接连好几日没得休息,满月胸口开始堵闷难受,道:“莫大夫的药方有用,郝大人不用过分忧心,会云开月明。”
郝景温脸色才稍微好看些,还要说什么,司慎言从一旁策马过来,将郝大人隔开,向满月道:“回驿馆去,我有话对你说。”
木易维也应和道:“纪大人放心,不会生乱的。”
满月点点头,向郝景温抱拳告辞,纵马回驿馆去了。
驿馆里,清净得要命。
九野营和绣衣使驿的兄弟,要么是去了疫病区,要么就是在轮休睡觉。
二人在院子里用莫肃然送来的药草水洗过手。
司慎言向一旁值守的兵士道:“劳烦小兄弟,吩咐厨房给纪大人煮碗面来。”
满月已经径直进屋了。
他外氅脱掉随手扔在椅背上,往椅子里一窝,想要合眼,却又不愿让司慎言看出他身子不爽。

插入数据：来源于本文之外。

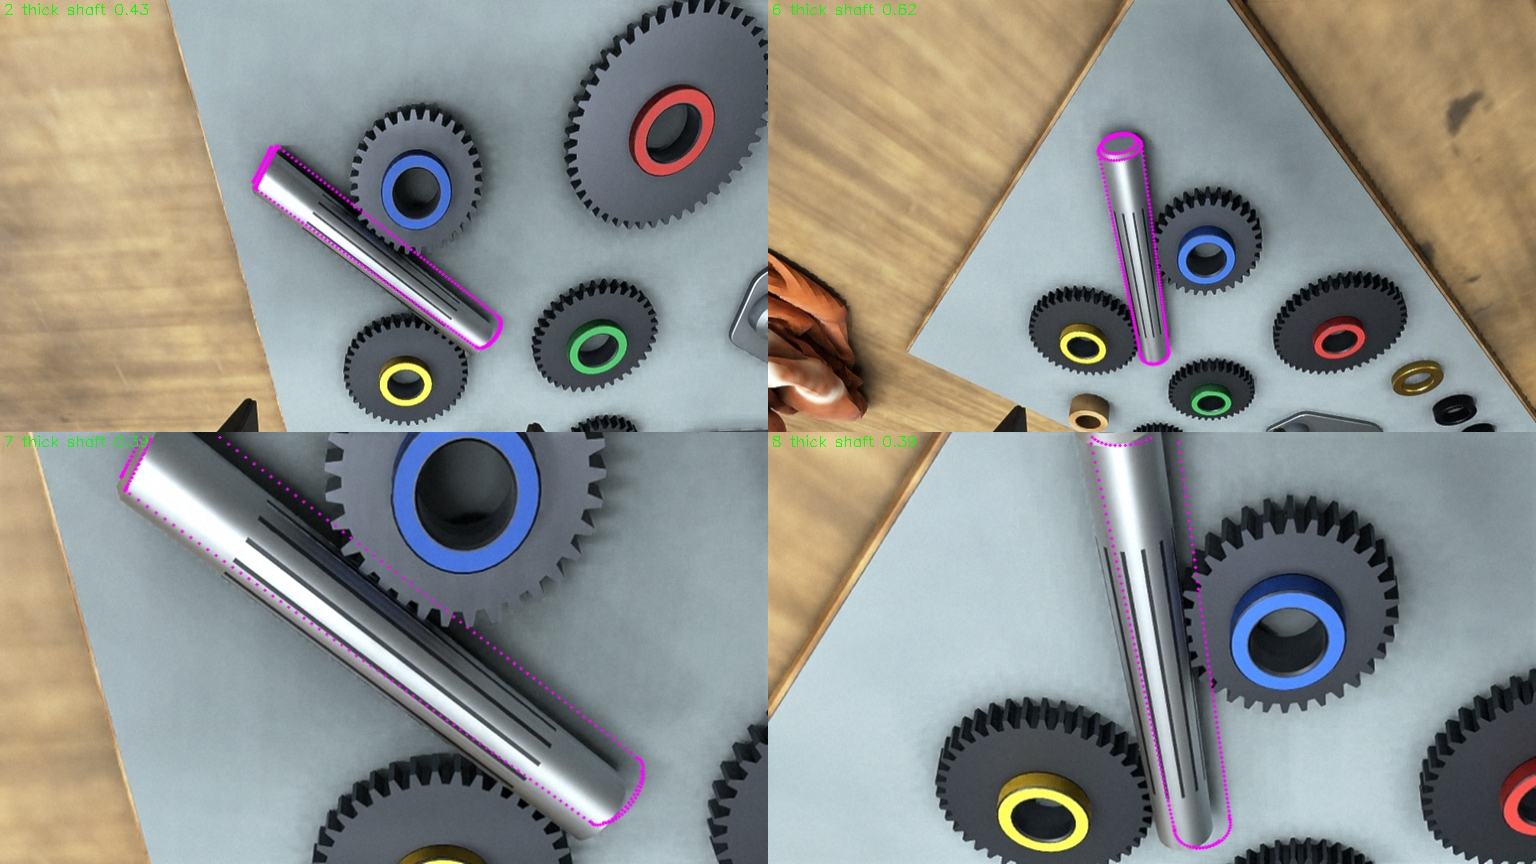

于是,只微闭上眼睛,就又睁开,倒一杯凉白开,缓缓喝完。
这时,司慎言也进了门。
满月给他倒水,问道:“尊主有什么话要说?”
司慎言没说话,走到满月面前,端详他片刻,直接伸手要盖他的额头。
满月下意识想躲,但他坐在圈椅里,左右手上各一杯水,根本没处躲,更没闲手格挡。
司慎言微温干燥的手,就已经覆在他的前额。
入手不热,司阁主松了口气,接过杯子,两口把水喝完,拉过满月腕子把脉。
满月皱了眉,从他手里收回手腕,笑道:“尊主何时会把脉了?”
司慎言道:“皮毛还是通一二的。
你脸色不好,内伤又犯了吗,一会儿吃过东西睡觉去。”
满月仰着脸看他,片刻眉毛一挑,笑容有点没心没肺:“拉我回来,就是为了说这个?”
没想到,司慎言今天不想跟他你来我往的花拳绣腿,非常正经的看了他片刻点点头,出了个直拳:“对啊,让你休息。”
承认得异常诚恳。
纪满月一时不知该说什么,只得战术喝水。
可杯子刚才就已经喝空了,险些喝空气的纪大人多少有点局促。
司慎言放弃了借机打趣他的机会,道:“入夜我出城一趟。”
一句话,把满月的思虑扯回来了,纪满月当然知道他要去做什么。